Paul Travers
Analyst · Bradley Woods. Please proceed with your question
So, the M4000, which is the one with the optical see-through, will carry up. It's about a 2,499 price point. We haven't finalized that either, but that's what we're thinking right now. So, it's a significant rise in price. It'll do a lot of what the M400 can do. However, with the optical see-through display, sometimes it's not as handy to do remote support, in fact, it's not; it's probably not as good, because an occluded display is better there, but there's other applications where you're looking at stuff in the real world and you want the digital world to be overlaid on top of it and seeing it, so that you're not having to think about picture and picture kinds of things.
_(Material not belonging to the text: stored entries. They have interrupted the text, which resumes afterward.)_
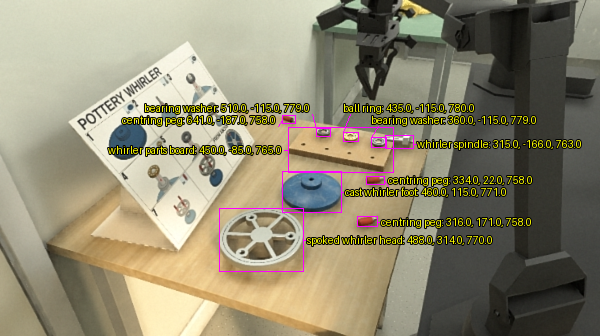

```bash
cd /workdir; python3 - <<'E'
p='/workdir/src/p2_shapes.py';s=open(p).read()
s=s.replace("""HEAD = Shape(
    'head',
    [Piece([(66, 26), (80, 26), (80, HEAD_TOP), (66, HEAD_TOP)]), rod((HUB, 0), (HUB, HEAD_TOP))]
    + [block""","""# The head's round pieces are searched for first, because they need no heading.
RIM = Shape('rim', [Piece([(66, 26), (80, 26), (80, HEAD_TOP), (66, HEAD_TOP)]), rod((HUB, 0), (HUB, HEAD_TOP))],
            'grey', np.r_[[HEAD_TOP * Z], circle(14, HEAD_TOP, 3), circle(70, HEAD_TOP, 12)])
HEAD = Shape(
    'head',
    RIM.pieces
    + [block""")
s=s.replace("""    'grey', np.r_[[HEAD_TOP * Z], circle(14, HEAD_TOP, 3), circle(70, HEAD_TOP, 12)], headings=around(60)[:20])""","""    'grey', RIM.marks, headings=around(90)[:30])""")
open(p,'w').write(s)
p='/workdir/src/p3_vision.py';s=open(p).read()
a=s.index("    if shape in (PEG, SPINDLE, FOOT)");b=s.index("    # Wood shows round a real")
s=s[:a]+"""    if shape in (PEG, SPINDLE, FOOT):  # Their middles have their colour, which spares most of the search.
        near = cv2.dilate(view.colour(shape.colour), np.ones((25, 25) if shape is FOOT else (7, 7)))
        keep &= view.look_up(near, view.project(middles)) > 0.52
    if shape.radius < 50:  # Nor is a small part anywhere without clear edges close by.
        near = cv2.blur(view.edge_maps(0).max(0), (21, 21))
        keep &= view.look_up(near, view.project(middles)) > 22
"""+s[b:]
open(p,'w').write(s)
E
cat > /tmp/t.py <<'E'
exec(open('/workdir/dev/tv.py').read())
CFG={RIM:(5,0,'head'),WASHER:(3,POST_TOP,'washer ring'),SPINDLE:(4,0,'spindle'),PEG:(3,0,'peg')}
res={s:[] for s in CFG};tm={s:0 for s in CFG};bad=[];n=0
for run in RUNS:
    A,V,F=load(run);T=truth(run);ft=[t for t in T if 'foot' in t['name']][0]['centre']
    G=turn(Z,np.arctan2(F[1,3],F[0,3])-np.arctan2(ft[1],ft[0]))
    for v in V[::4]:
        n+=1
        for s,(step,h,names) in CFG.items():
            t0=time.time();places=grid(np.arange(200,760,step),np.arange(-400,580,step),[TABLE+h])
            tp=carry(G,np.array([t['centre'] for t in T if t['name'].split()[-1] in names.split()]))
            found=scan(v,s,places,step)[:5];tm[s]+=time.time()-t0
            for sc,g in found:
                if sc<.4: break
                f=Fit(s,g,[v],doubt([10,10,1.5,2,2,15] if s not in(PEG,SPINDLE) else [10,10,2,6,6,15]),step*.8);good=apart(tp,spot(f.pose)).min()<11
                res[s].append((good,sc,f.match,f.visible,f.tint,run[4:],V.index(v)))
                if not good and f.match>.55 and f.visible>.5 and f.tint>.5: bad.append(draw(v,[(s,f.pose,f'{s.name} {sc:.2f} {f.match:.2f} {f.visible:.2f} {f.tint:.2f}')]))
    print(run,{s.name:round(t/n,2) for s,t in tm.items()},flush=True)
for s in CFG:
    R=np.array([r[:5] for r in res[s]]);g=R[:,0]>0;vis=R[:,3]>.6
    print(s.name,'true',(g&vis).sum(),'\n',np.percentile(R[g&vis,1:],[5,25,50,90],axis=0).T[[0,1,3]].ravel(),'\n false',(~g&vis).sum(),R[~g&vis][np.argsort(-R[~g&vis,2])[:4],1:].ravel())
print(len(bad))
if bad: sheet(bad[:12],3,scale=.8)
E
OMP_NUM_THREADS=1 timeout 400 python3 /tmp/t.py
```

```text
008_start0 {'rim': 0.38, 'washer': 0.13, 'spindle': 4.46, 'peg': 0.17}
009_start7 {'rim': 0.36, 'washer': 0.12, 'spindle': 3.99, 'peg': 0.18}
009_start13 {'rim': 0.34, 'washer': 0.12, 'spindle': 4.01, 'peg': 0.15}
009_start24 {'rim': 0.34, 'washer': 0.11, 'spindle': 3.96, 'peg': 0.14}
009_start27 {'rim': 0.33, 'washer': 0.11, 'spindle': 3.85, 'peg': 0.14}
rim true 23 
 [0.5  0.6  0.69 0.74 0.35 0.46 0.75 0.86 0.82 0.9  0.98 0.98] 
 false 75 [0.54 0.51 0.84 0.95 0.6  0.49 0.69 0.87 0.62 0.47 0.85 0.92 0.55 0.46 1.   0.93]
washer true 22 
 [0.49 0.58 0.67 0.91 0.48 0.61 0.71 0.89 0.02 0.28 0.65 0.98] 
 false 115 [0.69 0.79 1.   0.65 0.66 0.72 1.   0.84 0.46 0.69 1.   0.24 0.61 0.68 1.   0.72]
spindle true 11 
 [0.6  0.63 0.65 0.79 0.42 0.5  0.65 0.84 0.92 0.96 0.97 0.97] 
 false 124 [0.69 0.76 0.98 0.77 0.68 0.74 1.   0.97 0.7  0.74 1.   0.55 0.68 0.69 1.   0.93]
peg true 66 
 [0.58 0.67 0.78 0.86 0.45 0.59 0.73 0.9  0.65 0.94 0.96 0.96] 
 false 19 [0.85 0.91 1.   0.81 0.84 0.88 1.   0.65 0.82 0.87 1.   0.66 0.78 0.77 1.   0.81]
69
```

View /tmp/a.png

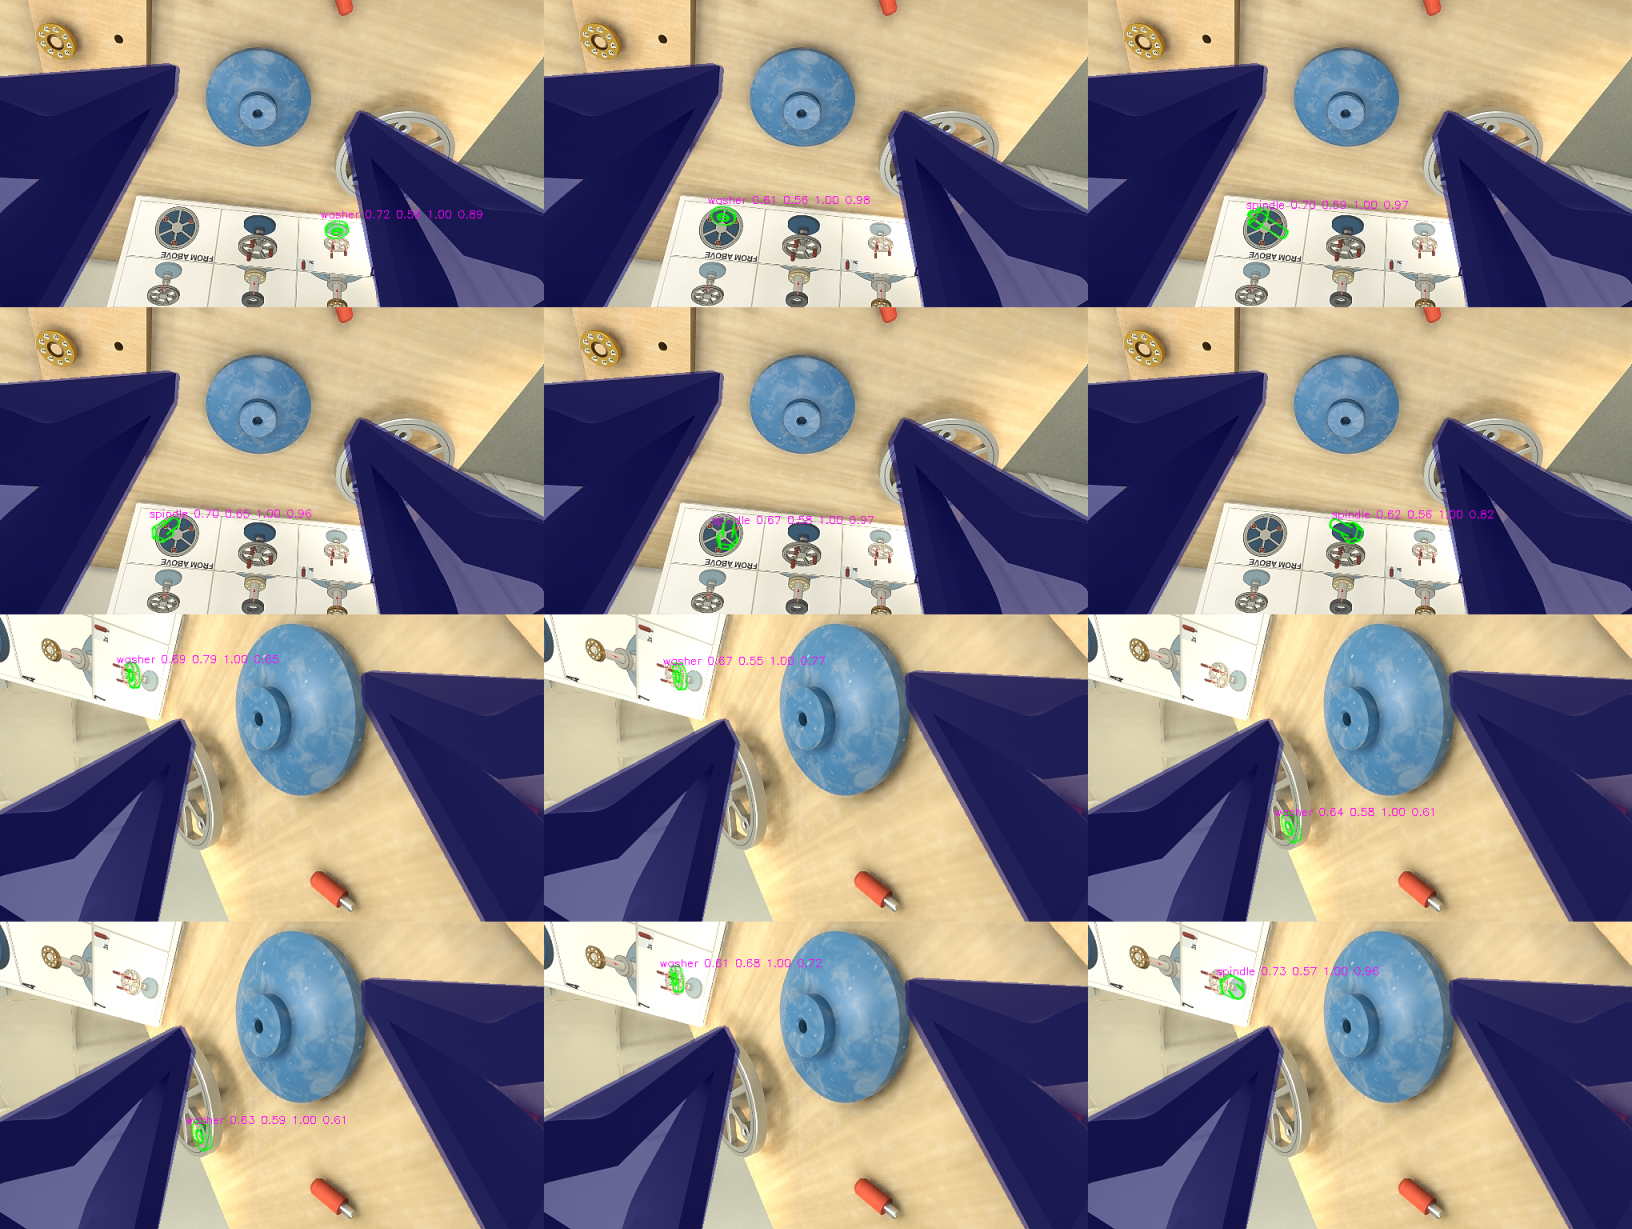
So, if you think about looking into an occluded display, or even at a laptop, right, you look over at the laptop and then you decide what you're going to do based upon you're seeing there, and then you go back to the real world, and you're going to try to remember it. Even though your eyes are just moving a little ways, that's what happens on an M400 today. The M4000, you'll look out in the real world, and the information will be floating out in front of you in the real world, and so, it makes it so that the odds of getting something wrong go down a fair bit, but it takes time to write software to do that kind of feature set, that AR kinds of advanced feature sets. So, out of the gate, the M4000 and the M400 we think are going to coexist very, very well together. There's going to be people that want to pay for that ability to get higher performance and more accuracy, and there'll be people that absolutely love the fact that what they're getting on an M400 with this super bright, beautiful display that's occluded, that allows you to able to read it well for remote support kinds of applications, they'll be more than happy with that. So, they'll coexist. There'll be a reasonably large difference in price between the two, and people will pick based on their needs, we think.